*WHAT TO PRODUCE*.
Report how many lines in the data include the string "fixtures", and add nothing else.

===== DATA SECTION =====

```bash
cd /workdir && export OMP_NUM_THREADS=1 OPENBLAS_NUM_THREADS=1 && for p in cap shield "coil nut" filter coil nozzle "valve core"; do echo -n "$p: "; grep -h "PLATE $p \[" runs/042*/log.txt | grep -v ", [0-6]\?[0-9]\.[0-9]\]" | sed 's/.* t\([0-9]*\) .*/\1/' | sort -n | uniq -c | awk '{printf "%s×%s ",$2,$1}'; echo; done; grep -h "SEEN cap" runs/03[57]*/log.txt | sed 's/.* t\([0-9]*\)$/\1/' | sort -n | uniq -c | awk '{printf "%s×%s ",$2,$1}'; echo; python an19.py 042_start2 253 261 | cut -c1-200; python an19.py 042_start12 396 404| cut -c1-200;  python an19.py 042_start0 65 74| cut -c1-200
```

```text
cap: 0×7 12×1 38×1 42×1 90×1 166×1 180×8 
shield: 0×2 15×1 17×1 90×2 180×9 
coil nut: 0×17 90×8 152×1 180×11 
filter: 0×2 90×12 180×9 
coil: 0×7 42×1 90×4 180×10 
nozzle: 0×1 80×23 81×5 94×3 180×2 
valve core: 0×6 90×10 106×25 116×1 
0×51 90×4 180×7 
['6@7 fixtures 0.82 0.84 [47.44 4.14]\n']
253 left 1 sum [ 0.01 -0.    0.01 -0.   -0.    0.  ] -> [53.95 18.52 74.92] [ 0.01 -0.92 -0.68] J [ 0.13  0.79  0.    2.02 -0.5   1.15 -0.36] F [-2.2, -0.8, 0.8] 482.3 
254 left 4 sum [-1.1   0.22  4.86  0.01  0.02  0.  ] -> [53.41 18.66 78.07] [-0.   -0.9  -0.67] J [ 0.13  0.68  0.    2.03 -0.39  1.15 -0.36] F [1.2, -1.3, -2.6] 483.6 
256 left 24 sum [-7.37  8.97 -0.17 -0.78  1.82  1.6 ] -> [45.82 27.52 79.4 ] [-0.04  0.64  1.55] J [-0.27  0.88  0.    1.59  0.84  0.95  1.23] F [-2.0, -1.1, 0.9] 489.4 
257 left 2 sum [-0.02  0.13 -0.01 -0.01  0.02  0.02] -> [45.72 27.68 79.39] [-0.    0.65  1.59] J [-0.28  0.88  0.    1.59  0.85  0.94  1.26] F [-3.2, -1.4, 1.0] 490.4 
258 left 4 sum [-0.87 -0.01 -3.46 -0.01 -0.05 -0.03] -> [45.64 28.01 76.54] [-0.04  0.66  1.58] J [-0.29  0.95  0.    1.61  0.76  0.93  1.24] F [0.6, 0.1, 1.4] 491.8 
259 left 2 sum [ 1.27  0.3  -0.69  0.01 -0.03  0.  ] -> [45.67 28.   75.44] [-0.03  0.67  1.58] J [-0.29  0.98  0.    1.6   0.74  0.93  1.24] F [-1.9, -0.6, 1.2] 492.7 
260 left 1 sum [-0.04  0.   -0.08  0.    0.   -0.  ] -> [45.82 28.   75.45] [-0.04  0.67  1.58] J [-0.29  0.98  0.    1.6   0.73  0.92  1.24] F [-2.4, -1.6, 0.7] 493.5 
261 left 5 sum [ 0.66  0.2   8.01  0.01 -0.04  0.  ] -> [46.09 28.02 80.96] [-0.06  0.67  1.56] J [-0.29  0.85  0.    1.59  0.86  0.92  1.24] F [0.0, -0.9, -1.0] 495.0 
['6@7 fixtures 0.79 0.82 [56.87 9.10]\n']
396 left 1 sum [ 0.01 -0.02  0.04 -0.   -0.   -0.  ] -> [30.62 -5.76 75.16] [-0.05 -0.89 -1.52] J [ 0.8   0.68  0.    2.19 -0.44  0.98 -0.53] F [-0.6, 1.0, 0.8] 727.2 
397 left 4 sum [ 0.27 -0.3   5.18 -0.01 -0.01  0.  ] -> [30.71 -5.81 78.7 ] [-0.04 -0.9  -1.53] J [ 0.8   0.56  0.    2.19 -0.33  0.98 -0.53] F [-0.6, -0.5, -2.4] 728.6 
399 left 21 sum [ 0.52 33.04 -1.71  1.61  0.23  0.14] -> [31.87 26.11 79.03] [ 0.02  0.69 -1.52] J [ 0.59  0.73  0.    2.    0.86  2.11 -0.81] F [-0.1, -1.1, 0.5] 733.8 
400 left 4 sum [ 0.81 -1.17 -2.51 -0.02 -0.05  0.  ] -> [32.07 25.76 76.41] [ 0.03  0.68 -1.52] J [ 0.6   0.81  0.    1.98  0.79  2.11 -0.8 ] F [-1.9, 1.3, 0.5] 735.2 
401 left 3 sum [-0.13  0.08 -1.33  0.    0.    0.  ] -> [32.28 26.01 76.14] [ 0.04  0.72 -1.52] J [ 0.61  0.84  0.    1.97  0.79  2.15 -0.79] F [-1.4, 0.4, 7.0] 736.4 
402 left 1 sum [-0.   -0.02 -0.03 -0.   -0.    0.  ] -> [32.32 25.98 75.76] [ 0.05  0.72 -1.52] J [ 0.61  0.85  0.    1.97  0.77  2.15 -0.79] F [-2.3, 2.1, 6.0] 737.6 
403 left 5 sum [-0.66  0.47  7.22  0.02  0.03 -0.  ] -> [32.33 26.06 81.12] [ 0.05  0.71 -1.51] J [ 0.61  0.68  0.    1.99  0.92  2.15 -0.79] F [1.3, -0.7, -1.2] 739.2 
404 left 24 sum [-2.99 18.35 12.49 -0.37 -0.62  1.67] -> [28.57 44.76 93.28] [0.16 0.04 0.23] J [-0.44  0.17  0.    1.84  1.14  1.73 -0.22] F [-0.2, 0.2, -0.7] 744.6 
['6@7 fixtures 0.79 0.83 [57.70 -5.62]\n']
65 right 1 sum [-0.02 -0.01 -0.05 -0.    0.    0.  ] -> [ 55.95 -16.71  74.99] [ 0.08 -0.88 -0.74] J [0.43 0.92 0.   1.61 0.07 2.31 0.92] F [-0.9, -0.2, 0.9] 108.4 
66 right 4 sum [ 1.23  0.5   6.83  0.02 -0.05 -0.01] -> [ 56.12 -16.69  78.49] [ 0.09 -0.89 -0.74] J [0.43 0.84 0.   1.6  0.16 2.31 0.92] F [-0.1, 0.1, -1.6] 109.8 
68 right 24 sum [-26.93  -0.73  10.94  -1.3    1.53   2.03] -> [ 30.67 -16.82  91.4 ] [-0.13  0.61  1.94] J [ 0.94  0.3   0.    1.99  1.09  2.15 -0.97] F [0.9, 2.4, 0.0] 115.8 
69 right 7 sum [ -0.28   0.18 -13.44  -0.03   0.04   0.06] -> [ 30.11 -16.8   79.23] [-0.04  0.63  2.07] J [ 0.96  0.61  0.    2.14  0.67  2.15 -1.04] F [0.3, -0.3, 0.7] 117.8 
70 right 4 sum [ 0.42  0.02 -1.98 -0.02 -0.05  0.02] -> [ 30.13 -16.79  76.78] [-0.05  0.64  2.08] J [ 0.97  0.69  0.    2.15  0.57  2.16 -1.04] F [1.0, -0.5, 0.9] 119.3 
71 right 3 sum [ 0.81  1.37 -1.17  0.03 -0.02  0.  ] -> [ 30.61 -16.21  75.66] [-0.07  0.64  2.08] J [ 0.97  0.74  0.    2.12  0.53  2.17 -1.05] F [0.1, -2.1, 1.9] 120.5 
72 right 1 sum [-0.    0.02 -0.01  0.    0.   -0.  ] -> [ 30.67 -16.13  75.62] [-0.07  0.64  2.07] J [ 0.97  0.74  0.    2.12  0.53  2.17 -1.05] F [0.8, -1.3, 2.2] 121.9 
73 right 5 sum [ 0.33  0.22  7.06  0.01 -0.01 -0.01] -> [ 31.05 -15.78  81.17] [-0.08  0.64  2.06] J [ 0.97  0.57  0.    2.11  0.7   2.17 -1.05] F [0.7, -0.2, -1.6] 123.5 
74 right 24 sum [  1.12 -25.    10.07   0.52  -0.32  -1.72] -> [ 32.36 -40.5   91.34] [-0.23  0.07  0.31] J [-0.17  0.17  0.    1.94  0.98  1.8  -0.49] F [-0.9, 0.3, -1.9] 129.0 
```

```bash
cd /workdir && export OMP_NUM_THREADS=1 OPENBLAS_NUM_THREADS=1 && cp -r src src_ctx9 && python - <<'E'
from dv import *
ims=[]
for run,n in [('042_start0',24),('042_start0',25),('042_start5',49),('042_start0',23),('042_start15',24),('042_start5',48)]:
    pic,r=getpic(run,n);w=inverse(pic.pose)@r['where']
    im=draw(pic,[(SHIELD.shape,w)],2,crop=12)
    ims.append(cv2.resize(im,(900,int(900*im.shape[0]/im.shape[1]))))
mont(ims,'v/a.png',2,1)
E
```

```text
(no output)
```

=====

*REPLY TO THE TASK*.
3